One way to cope with challenges of modern urban environment (increasing population, pollution, energy consumption, etc.) and to introduce city to a next century is by making it smart. Smart cites leverage the benefits gained from using modern technologies to improve life of citizens and city integration into natural and eco-friendly environment. Governance of the city may benefit of modern technologies by properly responding to incidents, reallocating resources based on new environment conditions or any unnatural issues like accidents or disasters. Cities are highly integrated with traffic infrastructure meaning networks of roads and vehicles them-self. Therefore, along with standard infrastructure facilities such as water supply or electricity, smart city development is highly dependent on development of traffic infrastructure i.e. roads and streets because they are potential location of sensors and data transfer paths. Also, road infrastructure is used by modern vehicles that are becoming increasingly smart and heavily equipped with sensors and actuators. These, already existing, vehicular functionalities can be further enhanced by making vehicles capable of gathering more general sensor data and also become data transfer points of such heterogeneous mobile sensor network. Combining stationary and mobile sensors and network technologies into agile, error prone, modern and powerful network can prove to be valuable data infrastructure of smart cities. However, such network faces it’s own challenges in which some points are stationary and some are mobile and there is constant need to determine best possible path for data transfer. What we want to achieve is constant presence of sensors in all parts of the city and their interconnection without heavy investment into stationary network infrastructure.
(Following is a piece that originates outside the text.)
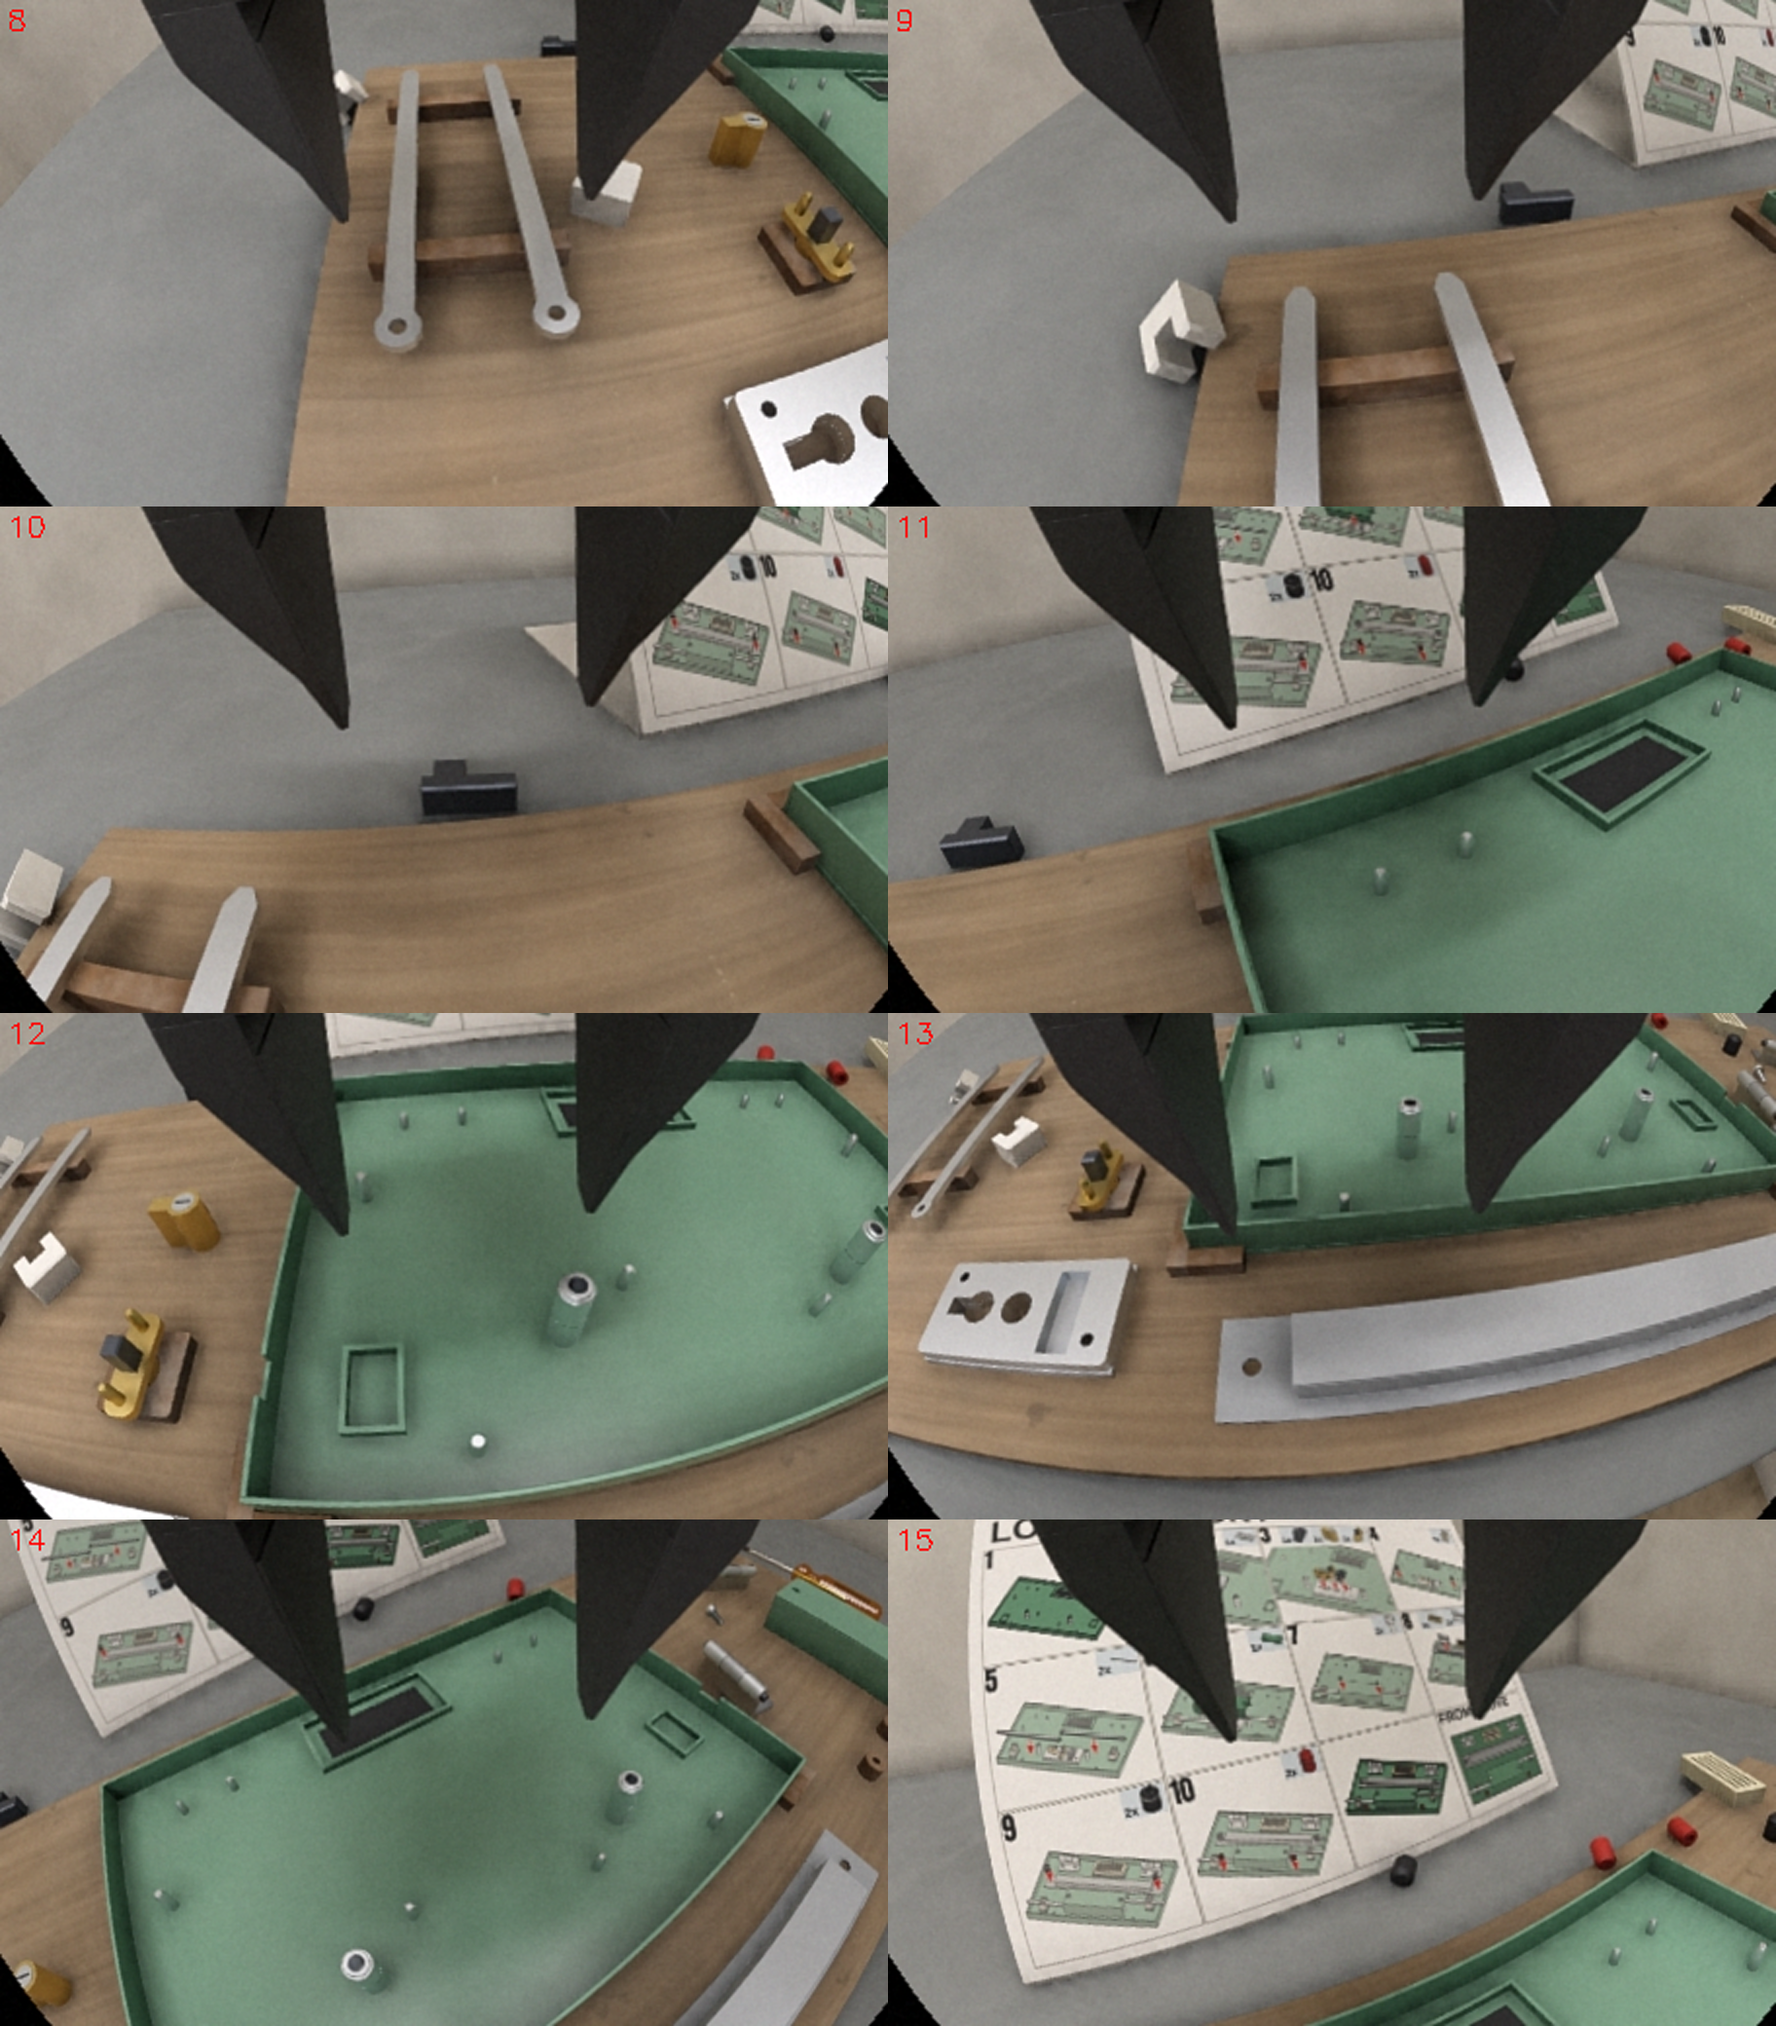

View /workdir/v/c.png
To achieve this we should use heterogeneous approach that will utilize all possible network access points and achieve dynamic interconnection of all possible smart devices and sensors. By such approach we can develop robust information nervous system capable of functioning in various circumstances.

2 Related Work

Next section reviews state of the art and some of the major research directions in modern vehicular sensor networks.

2.1 Smart Cities

In the future, cities will account for nearly 90 % of global population growth, 80 % of wealth creation, and 60 % of total energy consumption. Developing better strategies for the creation of new cities, is therefore, a global imperative [1]. Besides global world initiative, according to [2] EU has intensive strategy to increase Competitiveness and Innovation, promote development of Smart Cities and Future Internet. Important part of this strategy are smart cities. EU strategy related to smart cities is shown on Fig. 1 as a roadmap towards year 2020. EU Smart city strategy contains four main directions:

  • Building

  • Heating & Cooling

  • Electricity

  • Transport

Fig. 1.
figure 1

EU Smart cities roadmap [3]

A city is considered smart when investments in human and social capital align with development of traditional (transport) and modern (ICT) communication infrastructure to fuel sustainable economic growth and a high quality of life, with a wise management of natural resources, through participatory governance [4]. It is noticeable that beside utilizing technological development, making a city smart requires a lot of government agility and political will to change and adapt. Many initiatives and definitions of a Smart City recognize transportation as notable element that makes the backbone of Smart City infrastructure. Across Europe there are many attempts and examples of Smart Cities, Centre of Regional Science [5] has created the list of smart cities in Europe according to several criteria, top 10 cities on the list are:

  1. 1.

    Luxembourg (LU)

  2. 2.

    Aarhus (DK)

  3. 3.

    Turku (FI)

  4. 4.

    Aalborg (DK)

  5. 5.

    Odense (DK)

  6. 6.

    Tampere (FI)

  7. 7.

    Oulu (FI)

  8. 8.

    Eindhoven (NL)

  9. 9.

    Linz (AT)

  10. 10.

    Salzburg (AT)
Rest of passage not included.